Peu de temps après la parution du livre, le producteur Norbert Saada, lui-même vendeur itinérant dans les campagnes profondes au cours des années 1950, acquiert ses droits à l’automne 1978 et part en quête d’un réalisateur. Son choix s’arrête sur Gérard Pirès, chargé de filmer une adaptation du roman co-signée par Michel Audiard et Jean Herman (alias Jean Vautrin, son alter-ego littéraire). « Audiard travaillait avec Jean Herman pour les scénarios, témoignait Gérard Pirès en 2011 à CineComedies. Il trouvait les idées et Herman les mettait sur le papier. J’adorais son écriture un peu agressive, avec des vannes méchantes. Les seuls boutons sur lesquels il faut appuyer, ce sont ceux où il y a du pus… À un moment du film, un des gars sort d’une ferme, et il y a un petit gosse dehors. Il s’arrête et lui file une baffe sans raison. C’est la vie. Des fois, on prend des baffes sans savoir pourquoi. » Fait rarissime, Michel Audiard a considérablement baissé ses tarifs pour sa participation. Un renvoi d’ascenseur du producteur Norbert Saada qui, quelques années plus tôt, avait aidé le dialoguiste à racheter sa maison menacée d’être mise en vente par le Fisc.
Côté distribution, Jacques Dutronc est le premier comédien engagé pour jouer le rôle d’Olivier. Pour celui de son complice Roland, Daniel Auteuil est envisagé, mais celui-ci renonce à la veille du tournage et est remplacé en dernière minute par Gérard Lanvin, que Pirès avait remarqué quelques mois plus tôt dans Vous n’aurez pas l’Alsace et la Lorraine. Pour incarner Valérie, la petite amie d’Olivier, Michel Audiard et Norbert Saada songent à Marlène Jobert, Catherine Deneuve et Miou-Miou avant de se rabattre sur Anne Jousset, alors compagne de Daniel Auteuil. Reste à attribuer celui d’Hyacinthe Castelard, VRP goguenard aux tendances antisémites, et pourvoyeur charlatan de tomes sur l’automédication. Michel Galabru, Jean Yanne, Jean Rochefort et Michel Serrault font partie des pressentis, mais Jean-Pierre Marielle, qu’Audiard avait fait tourner dans Comment réussir quand on est con et pleurnichard, décroche finalement sa participation. « Hyacinthe Castelard dirige L’Ami de la famille, une entreprise de vente d’encyclopédies à domicile, précise Marielle dans les pages du Figaro en janvier 1980. Personne ne sait d’où il vient, qui il est. Camelot hors du commun, il vendrait un passe-montagne à un Sénégalais, des mocassins à un cul-de-jatte. Elégant, beau parleur, il met à sac les campagnes. Ce héros, sans foi ni loi, est dans la grande tradition des escrocs incarnés par Jules Berry dans les années 1935-1940. »

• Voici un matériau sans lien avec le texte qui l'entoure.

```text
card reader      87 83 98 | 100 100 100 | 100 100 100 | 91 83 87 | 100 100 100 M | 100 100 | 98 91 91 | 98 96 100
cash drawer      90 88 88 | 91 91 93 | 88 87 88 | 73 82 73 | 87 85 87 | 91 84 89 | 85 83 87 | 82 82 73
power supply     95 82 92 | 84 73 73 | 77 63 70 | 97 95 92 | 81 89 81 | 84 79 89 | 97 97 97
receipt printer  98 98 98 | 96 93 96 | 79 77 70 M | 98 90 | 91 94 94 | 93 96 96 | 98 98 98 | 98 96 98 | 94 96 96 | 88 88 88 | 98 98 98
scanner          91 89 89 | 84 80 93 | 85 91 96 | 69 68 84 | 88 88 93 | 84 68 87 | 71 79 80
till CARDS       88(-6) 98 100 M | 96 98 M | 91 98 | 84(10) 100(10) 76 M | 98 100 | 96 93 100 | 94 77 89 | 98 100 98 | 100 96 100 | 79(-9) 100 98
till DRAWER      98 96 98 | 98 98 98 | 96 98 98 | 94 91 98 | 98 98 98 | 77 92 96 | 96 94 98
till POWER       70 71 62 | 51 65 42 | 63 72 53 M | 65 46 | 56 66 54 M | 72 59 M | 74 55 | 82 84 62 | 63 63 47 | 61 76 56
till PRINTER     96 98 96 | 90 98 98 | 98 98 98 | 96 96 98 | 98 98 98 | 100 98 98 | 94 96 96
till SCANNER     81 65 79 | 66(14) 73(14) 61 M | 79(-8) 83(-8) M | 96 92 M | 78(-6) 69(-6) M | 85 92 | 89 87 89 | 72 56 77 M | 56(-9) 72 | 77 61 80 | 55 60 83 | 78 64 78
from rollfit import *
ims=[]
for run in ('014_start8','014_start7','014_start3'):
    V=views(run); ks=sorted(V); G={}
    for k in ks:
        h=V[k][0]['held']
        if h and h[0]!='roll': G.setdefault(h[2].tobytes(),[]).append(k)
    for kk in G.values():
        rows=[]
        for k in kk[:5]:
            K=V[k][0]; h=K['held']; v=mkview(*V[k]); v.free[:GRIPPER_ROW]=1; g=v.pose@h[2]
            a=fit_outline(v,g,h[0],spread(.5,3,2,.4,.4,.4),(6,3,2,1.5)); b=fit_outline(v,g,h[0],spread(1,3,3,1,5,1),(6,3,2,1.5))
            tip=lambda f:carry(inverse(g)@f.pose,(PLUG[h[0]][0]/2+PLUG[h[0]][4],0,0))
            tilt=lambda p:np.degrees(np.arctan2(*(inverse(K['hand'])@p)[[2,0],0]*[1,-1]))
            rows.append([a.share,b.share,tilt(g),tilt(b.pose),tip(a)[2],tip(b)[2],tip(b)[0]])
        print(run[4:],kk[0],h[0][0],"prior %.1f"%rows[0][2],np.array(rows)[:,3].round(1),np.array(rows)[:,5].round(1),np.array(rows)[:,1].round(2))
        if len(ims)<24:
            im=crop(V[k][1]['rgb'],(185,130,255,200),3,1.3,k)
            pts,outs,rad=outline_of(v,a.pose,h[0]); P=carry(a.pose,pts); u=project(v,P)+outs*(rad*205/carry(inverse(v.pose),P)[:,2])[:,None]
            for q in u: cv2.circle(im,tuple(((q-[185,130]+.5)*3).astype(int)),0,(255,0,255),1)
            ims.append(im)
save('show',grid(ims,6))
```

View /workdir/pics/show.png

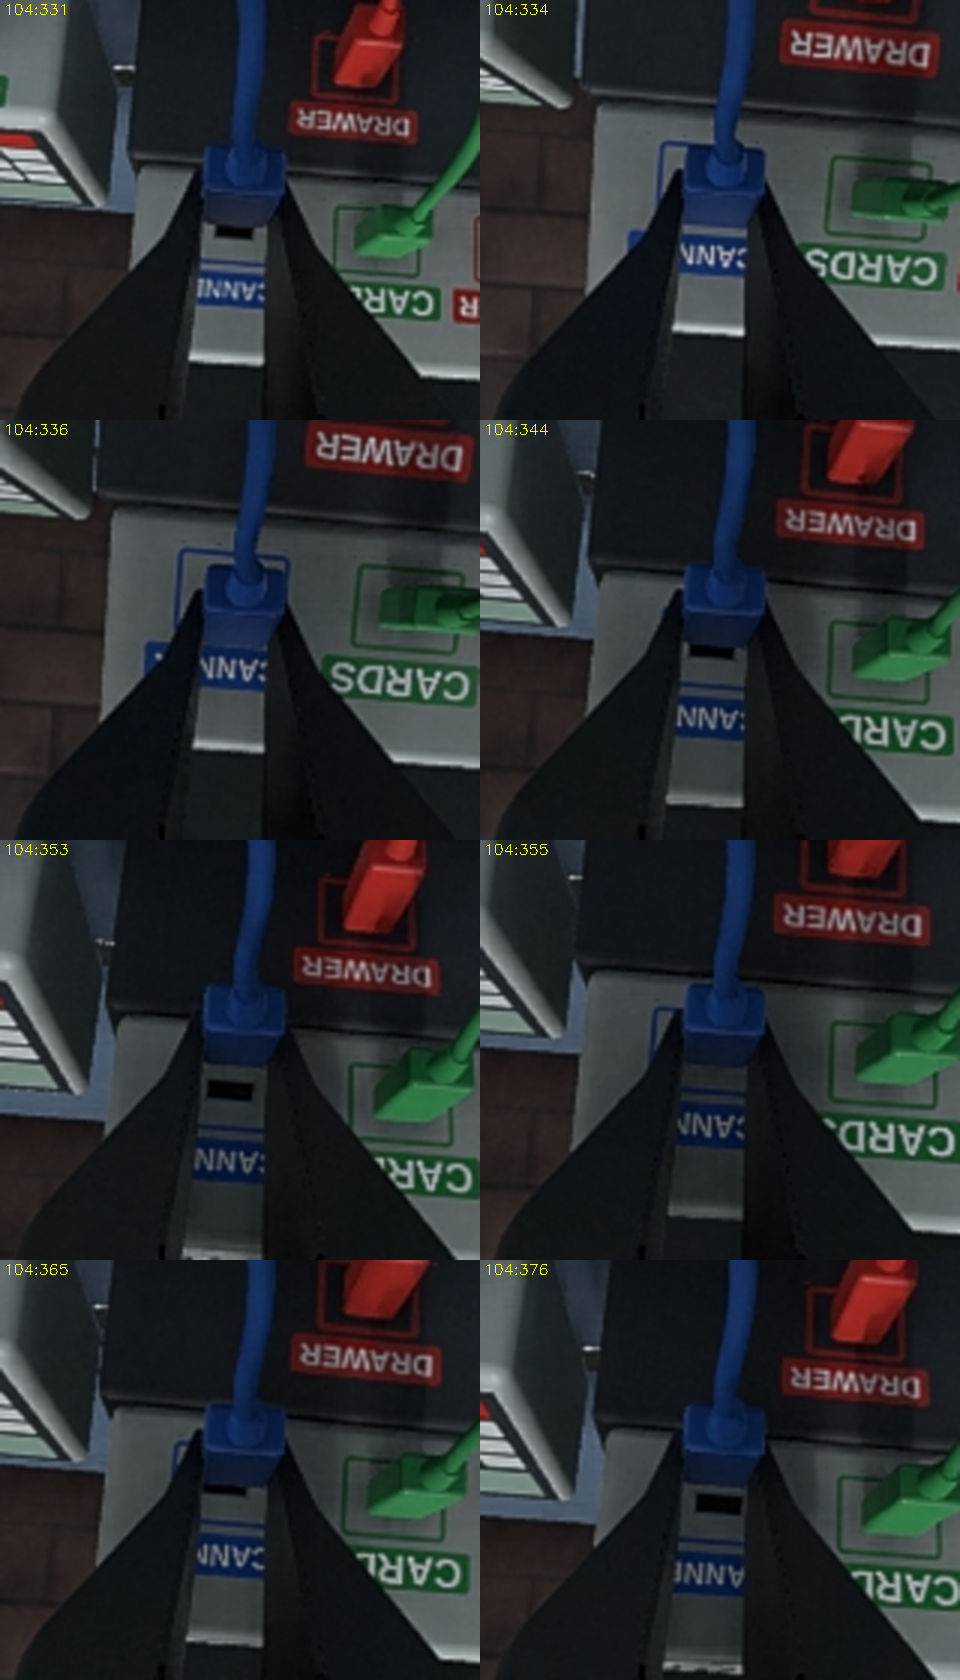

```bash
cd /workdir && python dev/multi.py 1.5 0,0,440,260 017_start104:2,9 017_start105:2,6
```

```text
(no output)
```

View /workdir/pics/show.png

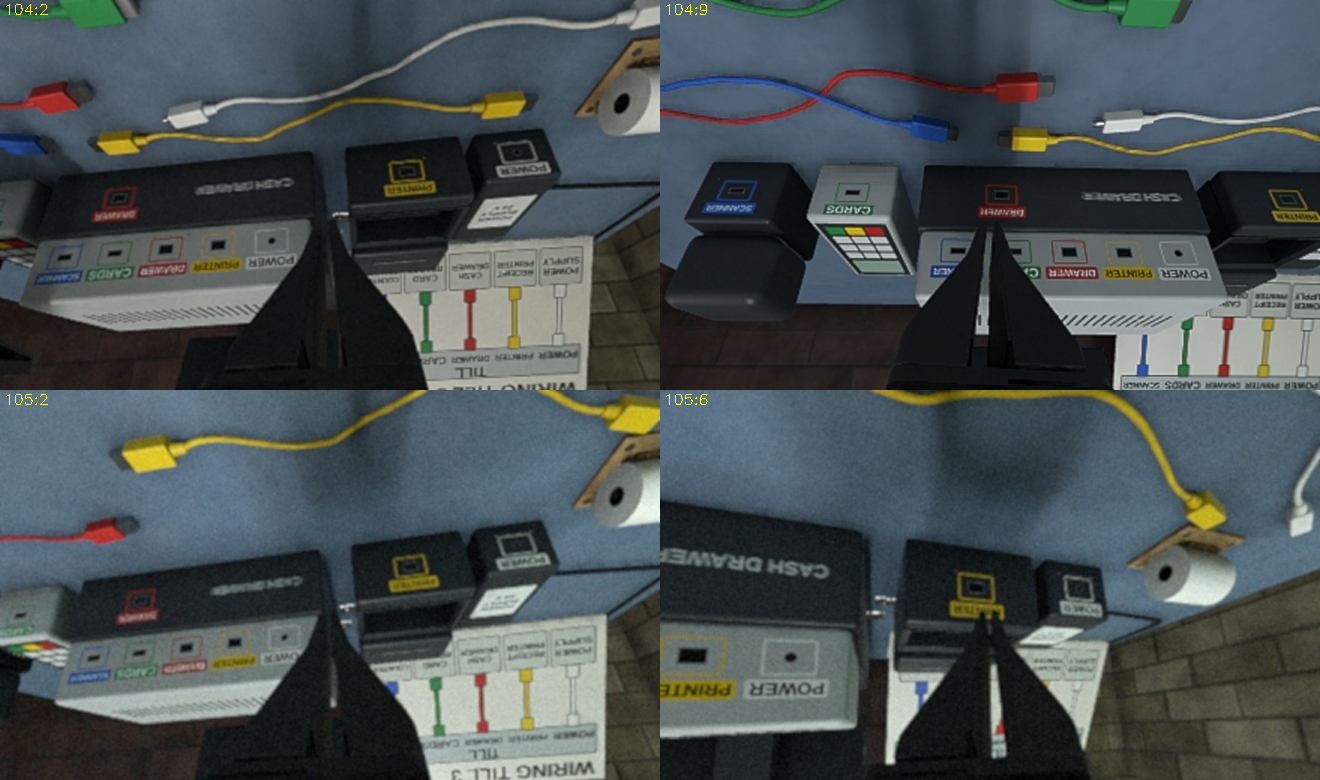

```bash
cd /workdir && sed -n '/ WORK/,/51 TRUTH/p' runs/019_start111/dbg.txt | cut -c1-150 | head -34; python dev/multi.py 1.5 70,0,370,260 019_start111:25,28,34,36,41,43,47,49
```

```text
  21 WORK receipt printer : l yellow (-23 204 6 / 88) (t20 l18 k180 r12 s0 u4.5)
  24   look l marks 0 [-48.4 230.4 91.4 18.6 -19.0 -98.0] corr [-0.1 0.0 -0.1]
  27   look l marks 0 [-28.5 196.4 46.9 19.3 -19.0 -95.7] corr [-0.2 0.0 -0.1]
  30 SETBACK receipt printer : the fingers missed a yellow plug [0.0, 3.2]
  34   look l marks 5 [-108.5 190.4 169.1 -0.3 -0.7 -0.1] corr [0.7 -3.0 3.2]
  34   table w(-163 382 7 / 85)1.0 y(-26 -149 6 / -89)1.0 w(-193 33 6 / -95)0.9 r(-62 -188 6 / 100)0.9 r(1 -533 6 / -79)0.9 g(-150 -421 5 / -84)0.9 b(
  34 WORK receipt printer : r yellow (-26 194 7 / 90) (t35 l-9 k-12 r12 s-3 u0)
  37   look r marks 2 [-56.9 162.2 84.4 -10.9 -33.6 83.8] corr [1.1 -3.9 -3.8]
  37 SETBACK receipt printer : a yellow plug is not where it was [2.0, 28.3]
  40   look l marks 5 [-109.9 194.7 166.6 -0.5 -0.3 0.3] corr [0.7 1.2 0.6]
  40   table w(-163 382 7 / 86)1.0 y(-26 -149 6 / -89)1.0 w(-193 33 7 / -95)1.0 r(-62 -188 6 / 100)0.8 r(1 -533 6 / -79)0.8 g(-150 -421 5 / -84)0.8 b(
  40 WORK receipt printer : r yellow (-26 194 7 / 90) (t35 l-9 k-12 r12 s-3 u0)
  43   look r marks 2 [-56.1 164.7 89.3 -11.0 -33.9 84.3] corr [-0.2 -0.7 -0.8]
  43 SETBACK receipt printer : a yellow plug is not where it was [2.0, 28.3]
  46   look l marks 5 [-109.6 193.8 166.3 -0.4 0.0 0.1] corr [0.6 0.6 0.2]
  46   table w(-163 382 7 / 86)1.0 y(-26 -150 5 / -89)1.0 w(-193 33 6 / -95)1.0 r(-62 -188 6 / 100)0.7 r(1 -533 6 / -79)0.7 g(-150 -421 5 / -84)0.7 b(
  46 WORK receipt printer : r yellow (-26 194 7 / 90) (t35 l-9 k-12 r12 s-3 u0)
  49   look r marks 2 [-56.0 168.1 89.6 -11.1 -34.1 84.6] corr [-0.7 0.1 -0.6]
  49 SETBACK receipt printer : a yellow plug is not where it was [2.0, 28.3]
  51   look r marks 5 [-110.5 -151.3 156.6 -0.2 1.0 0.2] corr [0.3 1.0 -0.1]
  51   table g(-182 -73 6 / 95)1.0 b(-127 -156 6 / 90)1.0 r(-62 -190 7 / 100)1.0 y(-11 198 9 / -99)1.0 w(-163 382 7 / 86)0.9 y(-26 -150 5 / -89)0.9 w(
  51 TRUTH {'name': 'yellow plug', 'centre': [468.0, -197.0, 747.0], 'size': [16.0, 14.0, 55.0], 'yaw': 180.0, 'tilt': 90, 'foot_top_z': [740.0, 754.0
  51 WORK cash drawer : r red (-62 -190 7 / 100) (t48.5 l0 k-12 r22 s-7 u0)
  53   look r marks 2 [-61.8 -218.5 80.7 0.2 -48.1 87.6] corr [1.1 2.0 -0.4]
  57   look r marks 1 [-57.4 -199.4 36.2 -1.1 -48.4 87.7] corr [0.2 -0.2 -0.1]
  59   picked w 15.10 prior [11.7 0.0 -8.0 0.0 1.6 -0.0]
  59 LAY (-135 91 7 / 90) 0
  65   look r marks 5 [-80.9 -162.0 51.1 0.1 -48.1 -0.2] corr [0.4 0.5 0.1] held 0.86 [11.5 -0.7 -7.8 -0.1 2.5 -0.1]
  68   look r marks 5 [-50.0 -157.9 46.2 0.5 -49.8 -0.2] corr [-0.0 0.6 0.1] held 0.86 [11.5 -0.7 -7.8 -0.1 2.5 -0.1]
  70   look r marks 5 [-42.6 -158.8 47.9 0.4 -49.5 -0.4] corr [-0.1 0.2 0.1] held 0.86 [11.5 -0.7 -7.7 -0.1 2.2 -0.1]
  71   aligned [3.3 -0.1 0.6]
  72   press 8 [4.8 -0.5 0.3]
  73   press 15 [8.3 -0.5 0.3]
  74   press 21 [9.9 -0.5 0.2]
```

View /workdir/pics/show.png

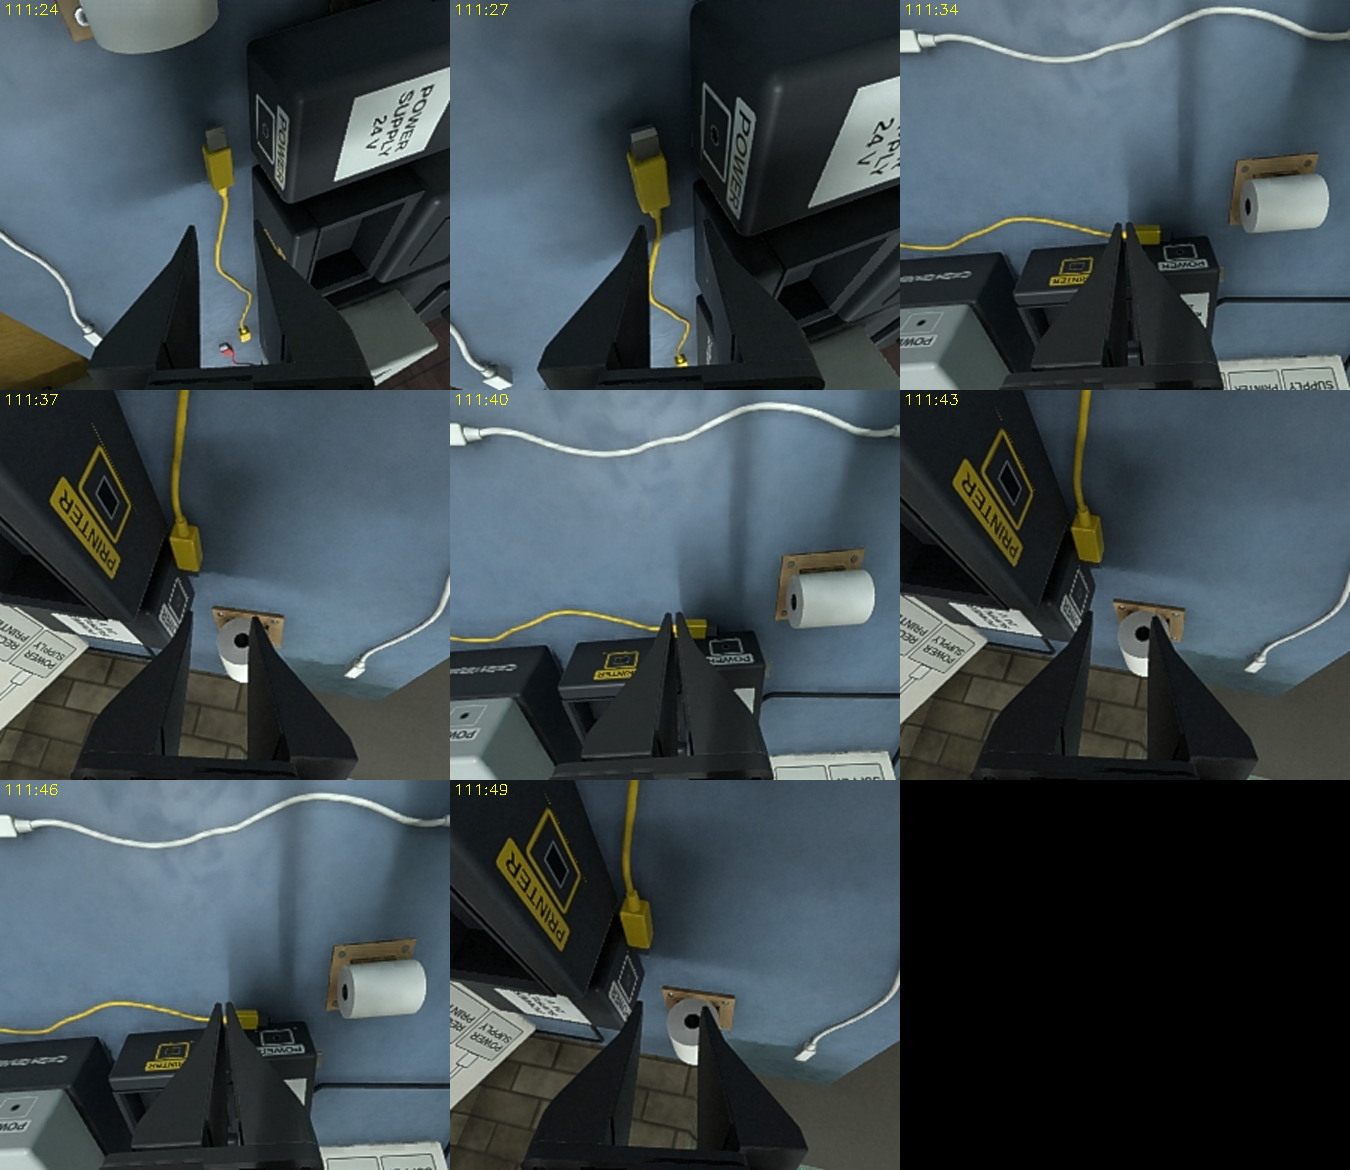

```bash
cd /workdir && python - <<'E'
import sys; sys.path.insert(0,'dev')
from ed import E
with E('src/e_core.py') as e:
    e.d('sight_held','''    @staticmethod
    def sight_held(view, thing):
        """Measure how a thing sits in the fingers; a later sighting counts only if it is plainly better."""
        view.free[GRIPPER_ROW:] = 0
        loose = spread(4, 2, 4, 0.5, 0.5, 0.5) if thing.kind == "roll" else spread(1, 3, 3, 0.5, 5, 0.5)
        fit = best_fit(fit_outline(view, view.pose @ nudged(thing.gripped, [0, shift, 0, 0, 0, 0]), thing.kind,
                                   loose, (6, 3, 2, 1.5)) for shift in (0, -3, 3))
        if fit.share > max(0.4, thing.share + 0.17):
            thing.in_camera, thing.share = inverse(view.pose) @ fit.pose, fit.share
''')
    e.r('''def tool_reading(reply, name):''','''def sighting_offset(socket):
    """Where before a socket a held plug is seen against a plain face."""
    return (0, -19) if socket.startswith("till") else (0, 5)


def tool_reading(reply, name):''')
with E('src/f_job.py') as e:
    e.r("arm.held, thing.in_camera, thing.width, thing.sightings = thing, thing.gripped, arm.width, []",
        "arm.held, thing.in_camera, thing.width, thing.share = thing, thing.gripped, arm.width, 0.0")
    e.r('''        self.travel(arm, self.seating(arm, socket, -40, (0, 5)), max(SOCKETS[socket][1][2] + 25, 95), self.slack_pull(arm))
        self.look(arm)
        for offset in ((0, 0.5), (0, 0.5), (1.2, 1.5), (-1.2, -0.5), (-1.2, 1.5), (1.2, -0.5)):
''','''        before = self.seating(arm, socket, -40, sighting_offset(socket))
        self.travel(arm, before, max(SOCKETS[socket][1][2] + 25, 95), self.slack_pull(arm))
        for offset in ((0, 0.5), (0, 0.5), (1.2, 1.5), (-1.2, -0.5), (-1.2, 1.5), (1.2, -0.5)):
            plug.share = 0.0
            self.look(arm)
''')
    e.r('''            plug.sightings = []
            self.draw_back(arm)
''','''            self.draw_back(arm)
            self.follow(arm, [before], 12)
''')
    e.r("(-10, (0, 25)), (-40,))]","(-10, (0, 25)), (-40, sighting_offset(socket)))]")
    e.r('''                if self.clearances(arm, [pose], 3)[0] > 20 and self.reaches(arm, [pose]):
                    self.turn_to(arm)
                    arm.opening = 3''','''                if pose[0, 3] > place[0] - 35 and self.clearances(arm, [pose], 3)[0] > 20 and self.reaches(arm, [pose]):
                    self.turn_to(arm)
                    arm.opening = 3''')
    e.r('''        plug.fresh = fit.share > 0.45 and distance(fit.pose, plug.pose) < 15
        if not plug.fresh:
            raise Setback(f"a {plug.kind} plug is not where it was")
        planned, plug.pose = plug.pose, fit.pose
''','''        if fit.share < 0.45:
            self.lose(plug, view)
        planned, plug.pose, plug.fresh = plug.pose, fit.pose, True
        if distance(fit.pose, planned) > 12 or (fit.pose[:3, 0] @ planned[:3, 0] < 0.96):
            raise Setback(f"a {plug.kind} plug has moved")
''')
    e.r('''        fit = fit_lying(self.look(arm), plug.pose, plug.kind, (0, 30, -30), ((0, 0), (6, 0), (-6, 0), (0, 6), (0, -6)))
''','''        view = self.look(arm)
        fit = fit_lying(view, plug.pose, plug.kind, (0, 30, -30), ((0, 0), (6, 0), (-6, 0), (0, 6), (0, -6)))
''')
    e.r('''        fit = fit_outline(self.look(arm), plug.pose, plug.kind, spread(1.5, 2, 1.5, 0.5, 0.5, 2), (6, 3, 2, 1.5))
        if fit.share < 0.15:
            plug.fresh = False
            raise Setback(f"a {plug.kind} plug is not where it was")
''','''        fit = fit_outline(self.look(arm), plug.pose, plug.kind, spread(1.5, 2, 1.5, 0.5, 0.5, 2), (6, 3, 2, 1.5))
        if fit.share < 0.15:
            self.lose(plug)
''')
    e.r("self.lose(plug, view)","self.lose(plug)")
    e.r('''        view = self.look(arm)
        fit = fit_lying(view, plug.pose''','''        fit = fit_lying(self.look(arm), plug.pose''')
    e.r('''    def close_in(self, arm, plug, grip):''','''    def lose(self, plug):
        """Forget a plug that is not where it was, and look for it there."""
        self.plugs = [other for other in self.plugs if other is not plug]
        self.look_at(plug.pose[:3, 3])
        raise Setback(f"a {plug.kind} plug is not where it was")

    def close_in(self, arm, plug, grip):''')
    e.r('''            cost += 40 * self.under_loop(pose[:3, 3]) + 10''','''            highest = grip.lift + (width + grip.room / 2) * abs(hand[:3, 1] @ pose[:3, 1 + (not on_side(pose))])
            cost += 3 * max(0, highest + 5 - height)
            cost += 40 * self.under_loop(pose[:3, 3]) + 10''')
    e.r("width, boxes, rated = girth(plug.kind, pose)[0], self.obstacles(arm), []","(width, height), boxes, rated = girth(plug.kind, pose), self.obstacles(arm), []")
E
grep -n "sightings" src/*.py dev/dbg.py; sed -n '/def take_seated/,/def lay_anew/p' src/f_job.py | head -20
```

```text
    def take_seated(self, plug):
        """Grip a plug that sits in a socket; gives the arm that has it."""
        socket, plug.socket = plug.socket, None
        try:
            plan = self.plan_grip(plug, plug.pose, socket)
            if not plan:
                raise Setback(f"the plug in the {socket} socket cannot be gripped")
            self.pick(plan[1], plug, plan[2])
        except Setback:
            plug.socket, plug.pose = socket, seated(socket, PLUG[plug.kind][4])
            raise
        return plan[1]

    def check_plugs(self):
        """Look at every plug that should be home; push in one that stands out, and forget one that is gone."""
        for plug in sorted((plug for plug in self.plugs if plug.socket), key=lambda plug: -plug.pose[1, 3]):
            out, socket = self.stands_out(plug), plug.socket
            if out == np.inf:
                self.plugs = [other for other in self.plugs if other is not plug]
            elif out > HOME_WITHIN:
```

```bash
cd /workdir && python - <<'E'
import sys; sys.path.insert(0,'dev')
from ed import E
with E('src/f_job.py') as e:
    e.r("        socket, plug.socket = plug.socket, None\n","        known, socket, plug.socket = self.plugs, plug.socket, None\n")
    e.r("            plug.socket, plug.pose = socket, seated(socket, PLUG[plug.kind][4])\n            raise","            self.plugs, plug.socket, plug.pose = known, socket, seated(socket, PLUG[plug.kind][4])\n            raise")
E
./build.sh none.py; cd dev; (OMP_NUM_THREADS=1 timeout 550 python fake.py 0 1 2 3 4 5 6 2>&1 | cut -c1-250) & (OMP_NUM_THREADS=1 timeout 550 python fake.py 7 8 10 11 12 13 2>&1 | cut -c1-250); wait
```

Censé démarrer en mai 1979, le tournage est repoussé une première fois, Norbert Saada et Gérard Pirès étant insatisfaits de la première version du scénario remise par Audiard et Herman. En juin 1979, une révision est jugée « intournable dans l’état actuel » par la production, qui subit un nouveau retard alors que le tandem d’écriture est désormais attelé à l’adaptation du Guignolo de Georges Lautner. Dotée d’une nouvelle fin, l’adaptation de Nos intentions sont pacifiques, rebaptisé L’Entourloupe, subira de nombreux allers-retours avant de donner satisfaction à Norbert Saada et Gérard Pirès : une version raccourcie – et, au final, proche de la proposition de départ – est validée à quelques jours du tournage. Celui-ci débute le 23 octobre 1979 à La Tranche-sur-Mer, en Vendée, puis se prolonge dans le Pays de la Loire. Sur place, Dominique Besnehard, en charge du casting, sillonne les campagnes à la recherche de paysans susceptibles d’apparaître dans le film. En avril 1980, il décrit son expérience dans les colonnes de VSD. « Ce n’était pas facile, raconte-t-il, car Dutronc, Marielle et Pirès sont des noms inconnus dans les campagnes. On me répondait : « P’têt’ qu’en voyant leur têtes !… ». J’ai dû employer toutes les ruses. Parler de la pluie et du beau temps, de la prochaine récolte, et surtout boire beaucoup de Pineau ! ». « Nous avons tourné dans le marais Poitevin et les paysans étaient vrais, car Besnehard était allé les chercher dans des fermes situées dans les endroits les plus pourris du coin, confirme Gérard Pirès. J’avais tourné des publicités avec des vrais gens, et c’est ce que je cherchais pour ce film. Neuf fois sur dix, ils peuvent être nuls, mais certains d’entre eux ont une si forte personnalité qu’ils sont parfois meilleurs que certains comédiens professionnels. Les paysans jouent d’une façon fabuleuse dans L’Entourloupe, qui reste un de mes meilleurs souvenirs de tournage. »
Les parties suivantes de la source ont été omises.